Development of an integrated model framework for multi-air-pollutant exposure assessments in high-density cities and the implications for epidemiological research

Abstract. Exposure models for some criteria air pollutants have been intensively developed in past research; multi-air-pollutant exposure models, especially for particulate chemical species, have been however overlooked in Asia. Lack of an integrated model framework to calculate multi-air-pollutant exposure hinders the combined exposure assessment and the corresponding health assessment. This work applied the land-use regression (LUR) approach to develop an integrated model framework to estimate annual-average exposures of four major PM₁₀ chemical species as well as four criteria air pollutants of PM₁₀, PM_2.5, NO₂, and O₃ in a typical high-rise and high-density Asian city (Hong Kong, China).
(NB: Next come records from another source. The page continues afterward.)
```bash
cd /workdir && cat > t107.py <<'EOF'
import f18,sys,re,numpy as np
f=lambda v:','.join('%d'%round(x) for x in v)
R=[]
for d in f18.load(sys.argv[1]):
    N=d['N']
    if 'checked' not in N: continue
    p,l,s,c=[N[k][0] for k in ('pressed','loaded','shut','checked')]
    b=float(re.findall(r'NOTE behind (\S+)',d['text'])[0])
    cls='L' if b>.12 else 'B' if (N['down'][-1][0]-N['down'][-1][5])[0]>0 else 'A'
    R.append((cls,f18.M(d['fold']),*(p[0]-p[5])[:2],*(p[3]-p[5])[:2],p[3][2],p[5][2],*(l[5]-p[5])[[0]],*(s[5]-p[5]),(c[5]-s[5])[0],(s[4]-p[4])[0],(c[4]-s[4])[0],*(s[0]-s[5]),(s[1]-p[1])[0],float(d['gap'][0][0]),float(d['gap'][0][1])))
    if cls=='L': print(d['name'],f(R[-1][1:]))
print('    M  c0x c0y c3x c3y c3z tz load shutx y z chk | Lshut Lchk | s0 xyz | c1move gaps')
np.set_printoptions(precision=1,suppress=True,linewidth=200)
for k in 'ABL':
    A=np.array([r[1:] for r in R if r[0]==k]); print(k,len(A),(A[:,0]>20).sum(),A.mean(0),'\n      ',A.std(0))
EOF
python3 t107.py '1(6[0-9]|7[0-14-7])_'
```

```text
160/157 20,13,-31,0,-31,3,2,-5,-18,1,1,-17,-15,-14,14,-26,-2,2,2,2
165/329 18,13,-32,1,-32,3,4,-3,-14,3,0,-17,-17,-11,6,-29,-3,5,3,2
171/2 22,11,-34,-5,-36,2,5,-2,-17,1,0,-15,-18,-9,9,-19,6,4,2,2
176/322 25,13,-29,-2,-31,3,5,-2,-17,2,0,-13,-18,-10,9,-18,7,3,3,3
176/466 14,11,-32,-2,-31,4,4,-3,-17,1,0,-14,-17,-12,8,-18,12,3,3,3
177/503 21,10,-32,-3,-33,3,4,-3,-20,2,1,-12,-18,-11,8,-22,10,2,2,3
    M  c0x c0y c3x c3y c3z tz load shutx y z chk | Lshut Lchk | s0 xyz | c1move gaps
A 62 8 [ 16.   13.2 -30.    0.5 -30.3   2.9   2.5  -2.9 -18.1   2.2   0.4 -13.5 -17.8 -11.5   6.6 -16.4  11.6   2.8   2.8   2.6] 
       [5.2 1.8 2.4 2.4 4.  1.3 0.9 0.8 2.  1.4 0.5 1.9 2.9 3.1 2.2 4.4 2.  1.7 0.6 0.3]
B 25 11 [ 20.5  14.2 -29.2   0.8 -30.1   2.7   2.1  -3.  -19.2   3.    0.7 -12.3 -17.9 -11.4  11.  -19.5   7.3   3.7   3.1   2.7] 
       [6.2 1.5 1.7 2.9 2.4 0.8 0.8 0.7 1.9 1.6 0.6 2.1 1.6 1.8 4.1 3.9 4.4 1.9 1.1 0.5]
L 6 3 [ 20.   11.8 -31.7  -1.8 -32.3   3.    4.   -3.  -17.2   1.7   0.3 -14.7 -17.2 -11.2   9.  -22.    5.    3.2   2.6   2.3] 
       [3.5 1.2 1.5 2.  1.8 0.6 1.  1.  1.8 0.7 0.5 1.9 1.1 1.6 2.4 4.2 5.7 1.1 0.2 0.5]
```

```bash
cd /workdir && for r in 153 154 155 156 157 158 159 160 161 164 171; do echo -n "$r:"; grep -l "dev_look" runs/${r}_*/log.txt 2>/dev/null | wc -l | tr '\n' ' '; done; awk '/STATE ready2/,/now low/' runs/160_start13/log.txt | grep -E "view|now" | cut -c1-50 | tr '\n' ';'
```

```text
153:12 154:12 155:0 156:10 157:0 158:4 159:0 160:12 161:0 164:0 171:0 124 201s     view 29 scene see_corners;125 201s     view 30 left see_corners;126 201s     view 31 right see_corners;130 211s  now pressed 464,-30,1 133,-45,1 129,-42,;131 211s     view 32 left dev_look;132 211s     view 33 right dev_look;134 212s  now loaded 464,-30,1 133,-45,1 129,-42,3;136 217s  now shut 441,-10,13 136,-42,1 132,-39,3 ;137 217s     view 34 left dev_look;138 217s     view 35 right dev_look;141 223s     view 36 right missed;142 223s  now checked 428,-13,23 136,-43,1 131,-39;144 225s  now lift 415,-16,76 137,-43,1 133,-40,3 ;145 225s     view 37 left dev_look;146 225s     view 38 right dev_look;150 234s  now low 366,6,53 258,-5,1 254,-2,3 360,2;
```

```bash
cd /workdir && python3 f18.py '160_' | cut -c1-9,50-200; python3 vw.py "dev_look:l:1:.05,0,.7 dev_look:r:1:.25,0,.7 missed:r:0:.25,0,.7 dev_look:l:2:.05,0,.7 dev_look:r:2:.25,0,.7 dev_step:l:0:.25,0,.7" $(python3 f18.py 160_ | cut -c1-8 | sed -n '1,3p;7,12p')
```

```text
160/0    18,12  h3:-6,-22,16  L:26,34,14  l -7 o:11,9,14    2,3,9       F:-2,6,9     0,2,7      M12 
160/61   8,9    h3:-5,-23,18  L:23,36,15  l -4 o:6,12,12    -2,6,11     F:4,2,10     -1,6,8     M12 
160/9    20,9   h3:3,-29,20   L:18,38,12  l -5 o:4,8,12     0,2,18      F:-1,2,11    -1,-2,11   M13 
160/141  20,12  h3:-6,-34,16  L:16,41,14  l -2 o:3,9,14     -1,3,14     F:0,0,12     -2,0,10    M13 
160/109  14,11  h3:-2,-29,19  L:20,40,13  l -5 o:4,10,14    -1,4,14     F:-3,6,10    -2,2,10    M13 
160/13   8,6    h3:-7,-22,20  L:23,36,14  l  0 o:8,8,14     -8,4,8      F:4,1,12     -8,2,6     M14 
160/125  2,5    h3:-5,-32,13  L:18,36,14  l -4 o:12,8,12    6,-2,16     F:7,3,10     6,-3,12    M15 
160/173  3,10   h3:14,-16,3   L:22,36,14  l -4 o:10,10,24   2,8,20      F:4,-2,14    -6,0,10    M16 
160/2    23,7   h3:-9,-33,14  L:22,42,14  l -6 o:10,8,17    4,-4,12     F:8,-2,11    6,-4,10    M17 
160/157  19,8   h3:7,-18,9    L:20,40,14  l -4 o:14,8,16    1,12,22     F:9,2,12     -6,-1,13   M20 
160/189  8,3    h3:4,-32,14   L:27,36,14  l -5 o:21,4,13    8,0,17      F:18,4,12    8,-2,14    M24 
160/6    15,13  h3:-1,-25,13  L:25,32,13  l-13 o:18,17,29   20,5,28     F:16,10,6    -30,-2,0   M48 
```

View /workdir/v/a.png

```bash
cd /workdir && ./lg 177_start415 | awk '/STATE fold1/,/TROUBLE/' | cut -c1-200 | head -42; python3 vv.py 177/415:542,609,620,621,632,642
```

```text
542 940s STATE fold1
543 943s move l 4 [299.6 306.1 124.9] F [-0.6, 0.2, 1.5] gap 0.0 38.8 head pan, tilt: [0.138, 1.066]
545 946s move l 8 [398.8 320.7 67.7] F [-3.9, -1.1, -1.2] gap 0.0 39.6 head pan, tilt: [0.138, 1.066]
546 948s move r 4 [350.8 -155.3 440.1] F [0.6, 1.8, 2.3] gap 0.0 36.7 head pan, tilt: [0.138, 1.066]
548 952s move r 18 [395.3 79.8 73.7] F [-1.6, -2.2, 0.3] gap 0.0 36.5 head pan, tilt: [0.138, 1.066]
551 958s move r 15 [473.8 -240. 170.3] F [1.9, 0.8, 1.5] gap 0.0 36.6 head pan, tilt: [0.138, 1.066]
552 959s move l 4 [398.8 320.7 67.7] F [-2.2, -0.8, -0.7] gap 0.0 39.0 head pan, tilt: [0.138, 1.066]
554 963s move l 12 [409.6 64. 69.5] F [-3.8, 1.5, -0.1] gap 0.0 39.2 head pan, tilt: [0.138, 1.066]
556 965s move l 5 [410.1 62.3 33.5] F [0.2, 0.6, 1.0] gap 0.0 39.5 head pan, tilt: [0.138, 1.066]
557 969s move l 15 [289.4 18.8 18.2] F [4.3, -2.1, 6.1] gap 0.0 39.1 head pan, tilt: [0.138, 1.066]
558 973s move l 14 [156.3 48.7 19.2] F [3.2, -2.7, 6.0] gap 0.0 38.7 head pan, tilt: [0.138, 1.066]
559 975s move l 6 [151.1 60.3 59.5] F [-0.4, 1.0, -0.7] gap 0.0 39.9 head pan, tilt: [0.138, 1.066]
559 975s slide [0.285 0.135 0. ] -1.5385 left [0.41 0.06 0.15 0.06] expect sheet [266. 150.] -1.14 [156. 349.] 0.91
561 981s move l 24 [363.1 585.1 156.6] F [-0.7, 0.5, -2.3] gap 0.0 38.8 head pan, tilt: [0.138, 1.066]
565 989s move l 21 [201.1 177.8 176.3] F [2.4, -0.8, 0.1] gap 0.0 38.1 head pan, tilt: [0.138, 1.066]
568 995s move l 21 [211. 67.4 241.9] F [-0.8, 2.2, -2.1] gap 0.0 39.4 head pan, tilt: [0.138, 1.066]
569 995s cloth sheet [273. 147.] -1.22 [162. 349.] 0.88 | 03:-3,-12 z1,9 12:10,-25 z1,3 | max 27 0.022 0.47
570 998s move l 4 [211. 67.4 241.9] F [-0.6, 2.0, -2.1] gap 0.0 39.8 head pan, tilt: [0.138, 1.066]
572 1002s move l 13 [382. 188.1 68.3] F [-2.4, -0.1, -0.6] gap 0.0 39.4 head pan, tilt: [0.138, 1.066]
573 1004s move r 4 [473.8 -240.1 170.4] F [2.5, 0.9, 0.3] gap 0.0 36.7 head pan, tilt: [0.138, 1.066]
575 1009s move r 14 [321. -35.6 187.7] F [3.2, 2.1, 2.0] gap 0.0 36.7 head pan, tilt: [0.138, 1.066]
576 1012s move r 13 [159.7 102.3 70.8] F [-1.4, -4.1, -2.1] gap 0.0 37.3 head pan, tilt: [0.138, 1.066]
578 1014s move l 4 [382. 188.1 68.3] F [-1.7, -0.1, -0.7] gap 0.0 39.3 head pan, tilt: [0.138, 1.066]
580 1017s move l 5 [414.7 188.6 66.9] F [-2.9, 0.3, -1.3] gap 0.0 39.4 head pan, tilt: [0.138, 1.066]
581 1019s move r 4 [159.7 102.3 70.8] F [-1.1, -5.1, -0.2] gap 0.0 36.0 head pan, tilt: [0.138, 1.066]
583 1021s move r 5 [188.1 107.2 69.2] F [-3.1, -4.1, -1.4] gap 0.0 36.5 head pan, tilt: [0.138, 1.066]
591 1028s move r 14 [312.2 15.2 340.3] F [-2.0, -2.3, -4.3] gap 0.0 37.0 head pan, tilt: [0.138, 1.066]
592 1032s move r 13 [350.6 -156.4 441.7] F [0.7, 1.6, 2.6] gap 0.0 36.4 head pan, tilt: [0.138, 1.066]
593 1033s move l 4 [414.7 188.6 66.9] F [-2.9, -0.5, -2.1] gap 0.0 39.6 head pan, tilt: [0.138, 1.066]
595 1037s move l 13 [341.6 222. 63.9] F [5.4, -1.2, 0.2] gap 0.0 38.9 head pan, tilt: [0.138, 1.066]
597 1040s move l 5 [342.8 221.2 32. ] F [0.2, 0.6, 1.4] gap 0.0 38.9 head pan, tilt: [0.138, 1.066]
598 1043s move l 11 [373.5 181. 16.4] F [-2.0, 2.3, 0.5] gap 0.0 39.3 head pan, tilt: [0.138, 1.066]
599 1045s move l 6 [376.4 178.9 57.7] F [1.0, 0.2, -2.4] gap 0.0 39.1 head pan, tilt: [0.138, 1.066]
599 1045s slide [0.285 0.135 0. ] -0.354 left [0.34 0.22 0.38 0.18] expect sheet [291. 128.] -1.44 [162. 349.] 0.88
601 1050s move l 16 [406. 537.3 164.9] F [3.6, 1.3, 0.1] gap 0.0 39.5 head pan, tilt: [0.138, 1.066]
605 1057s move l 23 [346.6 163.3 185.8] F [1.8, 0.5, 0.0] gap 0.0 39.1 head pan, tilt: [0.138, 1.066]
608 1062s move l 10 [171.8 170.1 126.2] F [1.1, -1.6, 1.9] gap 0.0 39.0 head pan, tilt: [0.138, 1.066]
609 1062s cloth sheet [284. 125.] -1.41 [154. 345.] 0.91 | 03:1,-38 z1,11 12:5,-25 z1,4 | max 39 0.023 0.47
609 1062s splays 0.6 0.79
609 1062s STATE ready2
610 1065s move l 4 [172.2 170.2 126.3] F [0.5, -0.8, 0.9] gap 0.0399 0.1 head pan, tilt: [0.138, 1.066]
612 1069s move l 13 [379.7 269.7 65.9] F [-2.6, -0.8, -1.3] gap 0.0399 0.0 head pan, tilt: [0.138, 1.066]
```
Our integrated multi-air-pollutant exposure model framework is capable of explaining 91–97 % of the variability of measured air pollutant concentration, with the leave-one-out cross-validation R² values ranging from 0.73 to 0.93. Using the model framework, the spatial distribution of the concentration of various air pollutants at a spatial resolution of 500 m was generated. The LUR model-derived spatial distribution maps revealed weak to moderate spatial correlations between the PM₁₀ chemical species and the criteria air pollutants, which may help to distinguish their independent chronic health effects. In addition, further improvements in the development of air pollution exposure models are discussed. This study proposes an integrated model framework for estimating multi-air-pollutant exposure in high-density and high-rise urban areas, serving an important tool for combined exposure assessment and the corresponding epidemiological studies.